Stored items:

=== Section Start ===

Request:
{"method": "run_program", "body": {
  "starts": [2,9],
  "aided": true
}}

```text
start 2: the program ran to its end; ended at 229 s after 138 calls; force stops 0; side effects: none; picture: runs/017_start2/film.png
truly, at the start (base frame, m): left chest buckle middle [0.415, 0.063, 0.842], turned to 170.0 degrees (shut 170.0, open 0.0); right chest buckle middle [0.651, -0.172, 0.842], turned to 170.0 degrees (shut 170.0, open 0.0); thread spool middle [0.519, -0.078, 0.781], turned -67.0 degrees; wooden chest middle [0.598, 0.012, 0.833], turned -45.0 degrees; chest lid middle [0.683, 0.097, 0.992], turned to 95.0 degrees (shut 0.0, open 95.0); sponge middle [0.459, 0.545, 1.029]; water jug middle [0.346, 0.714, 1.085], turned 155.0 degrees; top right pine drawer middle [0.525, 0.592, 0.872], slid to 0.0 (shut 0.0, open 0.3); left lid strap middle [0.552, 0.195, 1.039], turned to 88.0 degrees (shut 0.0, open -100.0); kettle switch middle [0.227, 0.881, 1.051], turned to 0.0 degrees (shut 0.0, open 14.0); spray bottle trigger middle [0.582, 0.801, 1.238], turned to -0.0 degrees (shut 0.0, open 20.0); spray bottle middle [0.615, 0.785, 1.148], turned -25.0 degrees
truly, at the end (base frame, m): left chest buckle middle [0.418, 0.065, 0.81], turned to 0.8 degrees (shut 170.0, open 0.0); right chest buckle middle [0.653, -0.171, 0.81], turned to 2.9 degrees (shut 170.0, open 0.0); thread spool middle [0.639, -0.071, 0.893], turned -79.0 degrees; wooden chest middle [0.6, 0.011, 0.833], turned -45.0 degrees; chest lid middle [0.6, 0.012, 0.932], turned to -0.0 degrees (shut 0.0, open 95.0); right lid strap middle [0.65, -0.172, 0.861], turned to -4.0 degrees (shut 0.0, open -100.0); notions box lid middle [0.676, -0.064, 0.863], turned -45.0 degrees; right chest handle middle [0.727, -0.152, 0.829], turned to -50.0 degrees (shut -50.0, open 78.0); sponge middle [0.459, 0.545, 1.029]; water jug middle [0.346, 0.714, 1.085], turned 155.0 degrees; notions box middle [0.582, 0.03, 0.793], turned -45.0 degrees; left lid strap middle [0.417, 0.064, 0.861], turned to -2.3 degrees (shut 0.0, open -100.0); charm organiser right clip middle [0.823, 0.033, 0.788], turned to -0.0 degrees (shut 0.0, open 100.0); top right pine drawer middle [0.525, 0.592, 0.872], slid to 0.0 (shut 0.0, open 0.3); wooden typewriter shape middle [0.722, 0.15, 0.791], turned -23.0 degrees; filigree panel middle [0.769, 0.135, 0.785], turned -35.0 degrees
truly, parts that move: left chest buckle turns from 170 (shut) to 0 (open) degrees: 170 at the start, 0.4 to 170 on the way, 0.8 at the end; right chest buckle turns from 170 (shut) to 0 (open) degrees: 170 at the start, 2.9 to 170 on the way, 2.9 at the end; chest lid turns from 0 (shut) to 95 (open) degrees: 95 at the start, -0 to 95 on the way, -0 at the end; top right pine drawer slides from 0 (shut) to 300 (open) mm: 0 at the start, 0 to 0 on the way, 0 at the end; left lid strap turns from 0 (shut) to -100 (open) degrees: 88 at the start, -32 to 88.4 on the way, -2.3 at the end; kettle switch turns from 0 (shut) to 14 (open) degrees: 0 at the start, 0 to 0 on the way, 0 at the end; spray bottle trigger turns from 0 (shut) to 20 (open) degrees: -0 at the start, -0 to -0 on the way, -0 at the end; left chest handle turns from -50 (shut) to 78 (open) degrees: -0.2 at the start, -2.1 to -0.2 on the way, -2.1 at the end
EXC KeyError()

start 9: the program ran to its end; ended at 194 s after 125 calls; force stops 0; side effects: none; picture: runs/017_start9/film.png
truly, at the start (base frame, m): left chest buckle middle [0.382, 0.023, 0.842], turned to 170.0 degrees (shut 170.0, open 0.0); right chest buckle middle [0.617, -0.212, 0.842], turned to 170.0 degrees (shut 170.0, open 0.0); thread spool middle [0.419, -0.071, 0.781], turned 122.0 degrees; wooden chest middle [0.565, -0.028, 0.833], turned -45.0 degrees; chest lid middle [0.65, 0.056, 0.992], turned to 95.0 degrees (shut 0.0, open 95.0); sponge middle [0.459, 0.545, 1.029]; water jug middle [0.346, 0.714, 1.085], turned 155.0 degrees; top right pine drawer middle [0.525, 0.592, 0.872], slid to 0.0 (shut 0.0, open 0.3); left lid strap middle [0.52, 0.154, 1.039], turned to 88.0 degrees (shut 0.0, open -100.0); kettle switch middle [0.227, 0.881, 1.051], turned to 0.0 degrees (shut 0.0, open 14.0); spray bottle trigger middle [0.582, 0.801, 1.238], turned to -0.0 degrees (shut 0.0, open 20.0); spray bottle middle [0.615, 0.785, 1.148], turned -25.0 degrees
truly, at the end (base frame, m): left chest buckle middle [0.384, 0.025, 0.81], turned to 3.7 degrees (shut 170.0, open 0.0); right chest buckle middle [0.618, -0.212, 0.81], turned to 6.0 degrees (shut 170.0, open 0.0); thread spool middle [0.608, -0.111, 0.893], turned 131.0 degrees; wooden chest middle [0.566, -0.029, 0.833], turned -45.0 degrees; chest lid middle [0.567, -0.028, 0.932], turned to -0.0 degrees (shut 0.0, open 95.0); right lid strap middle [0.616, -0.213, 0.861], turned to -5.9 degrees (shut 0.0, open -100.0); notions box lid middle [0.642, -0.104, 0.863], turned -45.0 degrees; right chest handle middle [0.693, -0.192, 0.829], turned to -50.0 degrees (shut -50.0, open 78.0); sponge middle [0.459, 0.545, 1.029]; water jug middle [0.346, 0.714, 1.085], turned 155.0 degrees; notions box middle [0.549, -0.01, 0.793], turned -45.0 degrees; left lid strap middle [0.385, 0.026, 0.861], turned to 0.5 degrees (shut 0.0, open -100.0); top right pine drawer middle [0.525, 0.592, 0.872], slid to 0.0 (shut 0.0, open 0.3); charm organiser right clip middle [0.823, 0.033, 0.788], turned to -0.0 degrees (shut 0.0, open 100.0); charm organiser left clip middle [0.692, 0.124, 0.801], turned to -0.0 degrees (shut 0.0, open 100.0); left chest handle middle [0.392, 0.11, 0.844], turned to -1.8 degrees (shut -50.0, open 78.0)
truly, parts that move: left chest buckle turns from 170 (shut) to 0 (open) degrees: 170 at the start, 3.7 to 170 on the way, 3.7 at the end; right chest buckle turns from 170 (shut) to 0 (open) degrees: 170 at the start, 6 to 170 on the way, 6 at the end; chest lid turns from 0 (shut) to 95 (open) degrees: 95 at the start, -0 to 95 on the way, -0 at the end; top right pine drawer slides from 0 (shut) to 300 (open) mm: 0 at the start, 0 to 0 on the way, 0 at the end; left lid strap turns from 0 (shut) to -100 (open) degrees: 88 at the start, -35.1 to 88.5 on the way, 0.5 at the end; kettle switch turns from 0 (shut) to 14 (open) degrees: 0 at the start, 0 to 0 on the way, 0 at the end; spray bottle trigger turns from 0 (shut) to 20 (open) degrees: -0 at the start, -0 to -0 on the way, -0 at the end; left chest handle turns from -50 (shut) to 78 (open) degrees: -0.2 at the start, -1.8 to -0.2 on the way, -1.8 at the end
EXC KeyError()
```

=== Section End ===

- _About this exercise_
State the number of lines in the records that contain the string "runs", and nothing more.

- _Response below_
2